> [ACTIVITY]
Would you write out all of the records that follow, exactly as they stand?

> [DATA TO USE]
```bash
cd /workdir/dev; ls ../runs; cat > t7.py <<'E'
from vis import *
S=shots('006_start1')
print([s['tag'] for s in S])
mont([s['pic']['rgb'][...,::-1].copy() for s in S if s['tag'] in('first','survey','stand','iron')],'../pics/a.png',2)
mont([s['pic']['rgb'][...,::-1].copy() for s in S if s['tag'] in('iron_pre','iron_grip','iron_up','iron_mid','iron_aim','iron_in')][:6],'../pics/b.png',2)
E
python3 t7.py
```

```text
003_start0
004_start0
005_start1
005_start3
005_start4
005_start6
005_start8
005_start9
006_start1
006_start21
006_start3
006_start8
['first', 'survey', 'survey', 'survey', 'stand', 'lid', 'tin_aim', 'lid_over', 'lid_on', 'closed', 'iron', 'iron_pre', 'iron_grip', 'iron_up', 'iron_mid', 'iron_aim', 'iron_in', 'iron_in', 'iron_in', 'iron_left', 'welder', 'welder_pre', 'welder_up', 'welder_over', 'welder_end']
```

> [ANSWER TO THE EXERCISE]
```bash
cd /workdir/dev; ls ../runs; cat > t7.py <<'E'
from vis import *
S=shots('006_start1')
print([s['tag'] for s in S])
mont([s['pic']['rgb'][...,::-1].copy() for s in S if s['tag'] in('first','survey','stand','iron')],'../pics/a.png',2)
mont([s['pic']['rgb'][...,::-1].copy() for s in S if s['tag'] in('iron_pre','iron_grip','iron_up','iron_mid','iron_aim','iron_in')][:6],'../pics/b.png',2)
E
python3 t7.py
```

```text
003_start0
004_start0
005_start1
005_start3
005_start4
005_start6
005_start8
005_start9
006_start1
006_start21
006_start3
006_start8
['first', 'survey', 'survey', 'survey', 'stand', 'lid', 'tin_aim', 'lid_over', 'lid_on', 'closed', 'iron', 'iron_pre', 'iron_grip', 'iron_up', 'iron_mid', 'iron_aim', 'iron_in', 'iron_in', 'iron_in', 'iron_left', 'welder', 'welder_pre', 'welder_up', 'welder_over', 'welder_end']
```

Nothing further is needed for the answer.